During those middle school years, I didn’t just write prose, either. I wrote book reports, and kept a diary, and had fun with poetry. And, of course, I attended workshops at 826michigan. The workshops are wonderful because they are always short and sweet — the longest one I attended lasted maybe two hours — and, over the years, they managed to cover a huge variety of writing topics. From experimenting with different styles of poetry to learning different ways to outline a story to studying and reinterpreting creation myths to — once — writing and acting in an infomercial, the workshops I attended were never boring and always thoroughly enjoyable. In one, we made signs and went out to protest against nothing at all. In another, we wrote the script for a play that we later performed at 826michigan’s first ever 24-Hour Theater event. And, in yet another, my friend and I donned our Journalism Hats and went out into the world to find article topics for 826’s student-run newspaper, which ended production around 2008.
Now, I get to go to the 826 headquarters — cleverly disguised behind the Liberty Street Robot Supply & Repair — every Wednesday to meet with a group of other young writers. For an hour and a half we critique one another’s work — well, if we manage to stay on-topic — and we give each other feedback and suggestions about how a piece could be improved. Through the group, which is known as Story Problems, I’ve learned about grammatical things like the dangling metaphor and the overuse of adverbs in pop lit. (Twilight, anyone?)

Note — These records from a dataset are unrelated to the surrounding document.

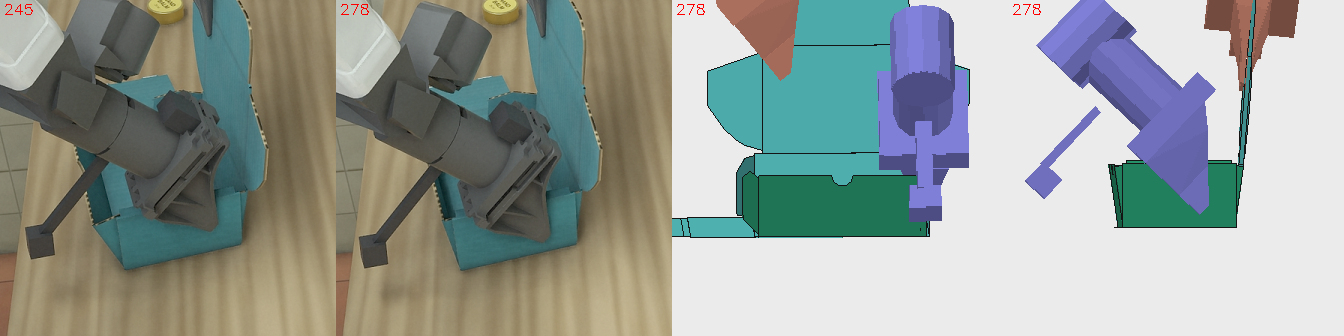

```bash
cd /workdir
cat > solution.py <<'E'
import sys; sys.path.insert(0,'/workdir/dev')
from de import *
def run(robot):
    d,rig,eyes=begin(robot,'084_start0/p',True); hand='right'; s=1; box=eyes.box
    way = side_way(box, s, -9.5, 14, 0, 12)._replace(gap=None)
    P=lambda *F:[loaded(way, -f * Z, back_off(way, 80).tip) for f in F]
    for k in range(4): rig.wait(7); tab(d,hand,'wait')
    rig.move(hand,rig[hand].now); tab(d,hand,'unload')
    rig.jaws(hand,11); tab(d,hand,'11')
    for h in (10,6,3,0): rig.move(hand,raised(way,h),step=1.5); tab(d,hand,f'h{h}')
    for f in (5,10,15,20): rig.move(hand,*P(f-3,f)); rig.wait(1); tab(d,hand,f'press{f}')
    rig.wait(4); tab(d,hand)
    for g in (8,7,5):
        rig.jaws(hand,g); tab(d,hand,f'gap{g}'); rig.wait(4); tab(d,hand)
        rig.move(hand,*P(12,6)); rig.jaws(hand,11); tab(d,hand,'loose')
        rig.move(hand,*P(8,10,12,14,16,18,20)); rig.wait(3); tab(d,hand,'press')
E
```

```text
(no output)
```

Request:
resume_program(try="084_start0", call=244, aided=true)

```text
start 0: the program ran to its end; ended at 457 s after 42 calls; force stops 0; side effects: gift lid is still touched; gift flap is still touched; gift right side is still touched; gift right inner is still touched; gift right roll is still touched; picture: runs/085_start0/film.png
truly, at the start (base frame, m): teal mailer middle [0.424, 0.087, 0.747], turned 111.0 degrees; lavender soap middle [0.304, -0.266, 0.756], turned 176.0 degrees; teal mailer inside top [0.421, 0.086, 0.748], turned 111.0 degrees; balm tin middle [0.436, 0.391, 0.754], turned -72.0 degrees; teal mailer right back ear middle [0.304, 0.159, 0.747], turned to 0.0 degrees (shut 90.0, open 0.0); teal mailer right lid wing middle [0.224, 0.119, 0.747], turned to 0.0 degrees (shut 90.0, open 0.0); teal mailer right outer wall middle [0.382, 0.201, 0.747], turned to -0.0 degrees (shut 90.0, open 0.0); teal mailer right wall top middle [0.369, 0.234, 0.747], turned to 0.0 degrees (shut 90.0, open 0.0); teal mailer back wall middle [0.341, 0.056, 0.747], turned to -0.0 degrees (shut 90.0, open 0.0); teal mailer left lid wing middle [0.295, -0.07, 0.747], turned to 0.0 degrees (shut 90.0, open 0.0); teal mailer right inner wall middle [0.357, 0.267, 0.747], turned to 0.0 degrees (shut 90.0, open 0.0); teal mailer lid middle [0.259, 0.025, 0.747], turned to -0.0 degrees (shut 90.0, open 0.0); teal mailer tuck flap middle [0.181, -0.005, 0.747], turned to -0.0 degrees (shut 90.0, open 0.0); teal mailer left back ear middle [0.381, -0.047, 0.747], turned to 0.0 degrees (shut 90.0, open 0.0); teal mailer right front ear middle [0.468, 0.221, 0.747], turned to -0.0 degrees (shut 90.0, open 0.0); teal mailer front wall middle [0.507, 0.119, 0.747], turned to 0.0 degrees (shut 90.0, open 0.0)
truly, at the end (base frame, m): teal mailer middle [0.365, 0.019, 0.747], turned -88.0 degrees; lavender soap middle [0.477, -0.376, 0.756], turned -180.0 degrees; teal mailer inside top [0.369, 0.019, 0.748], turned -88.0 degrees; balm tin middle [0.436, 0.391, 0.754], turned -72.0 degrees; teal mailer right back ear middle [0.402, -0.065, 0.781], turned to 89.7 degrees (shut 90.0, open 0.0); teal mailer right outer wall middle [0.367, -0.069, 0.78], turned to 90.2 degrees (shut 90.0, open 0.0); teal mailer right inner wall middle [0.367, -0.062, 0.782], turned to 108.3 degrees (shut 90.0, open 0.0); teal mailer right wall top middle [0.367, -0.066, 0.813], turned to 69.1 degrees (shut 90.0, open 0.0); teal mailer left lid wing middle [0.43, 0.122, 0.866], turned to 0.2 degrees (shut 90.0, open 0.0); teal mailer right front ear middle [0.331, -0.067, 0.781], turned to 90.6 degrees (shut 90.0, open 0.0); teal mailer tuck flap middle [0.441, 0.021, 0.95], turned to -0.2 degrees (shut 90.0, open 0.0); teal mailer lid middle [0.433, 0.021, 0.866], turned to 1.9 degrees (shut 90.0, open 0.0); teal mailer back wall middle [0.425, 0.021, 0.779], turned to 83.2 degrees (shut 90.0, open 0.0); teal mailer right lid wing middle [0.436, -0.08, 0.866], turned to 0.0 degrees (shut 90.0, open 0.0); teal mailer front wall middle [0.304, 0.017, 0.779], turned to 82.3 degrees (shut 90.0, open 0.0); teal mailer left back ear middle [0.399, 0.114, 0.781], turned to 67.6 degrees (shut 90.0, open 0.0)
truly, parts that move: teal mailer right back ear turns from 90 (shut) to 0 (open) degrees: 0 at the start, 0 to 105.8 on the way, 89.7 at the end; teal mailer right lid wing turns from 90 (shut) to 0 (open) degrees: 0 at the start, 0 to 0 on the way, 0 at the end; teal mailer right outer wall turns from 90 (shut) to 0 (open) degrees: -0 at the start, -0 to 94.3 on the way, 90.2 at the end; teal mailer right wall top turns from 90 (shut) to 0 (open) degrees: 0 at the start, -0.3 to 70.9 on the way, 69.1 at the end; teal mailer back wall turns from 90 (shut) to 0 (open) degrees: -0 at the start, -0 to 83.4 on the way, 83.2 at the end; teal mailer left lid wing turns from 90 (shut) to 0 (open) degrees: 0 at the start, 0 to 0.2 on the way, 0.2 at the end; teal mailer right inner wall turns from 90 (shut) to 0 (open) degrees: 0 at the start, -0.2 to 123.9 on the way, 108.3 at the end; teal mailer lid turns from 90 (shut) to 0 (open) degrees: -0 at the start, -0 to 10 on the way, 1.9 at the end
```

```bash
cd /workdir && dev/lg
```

But the most important thing that Story Problems has taught me is that my stories are okay. They’re half-decent, even. They can stand on their own — well, for the most part — and they’re enjoyable for other people to read. It’s fun for others to follow my characters through their adventures, fun for the readers to watch the world and the story unfold. Maybe even as much fun as it is for me, the first time I put those words down on the page and see the story open up around me.
Susan LaMoreaux is a junior at Community High School and an aspiring young writer. She has lived in Ann Arbor all of her life, and has been involved with 826michigan since before LSRS&R even existed. As mentioned above, she is currently a member of Story Problems. Aside from writing, Susan enjoys drawing, painting, and sewing, and recently managed to complete her first quilt.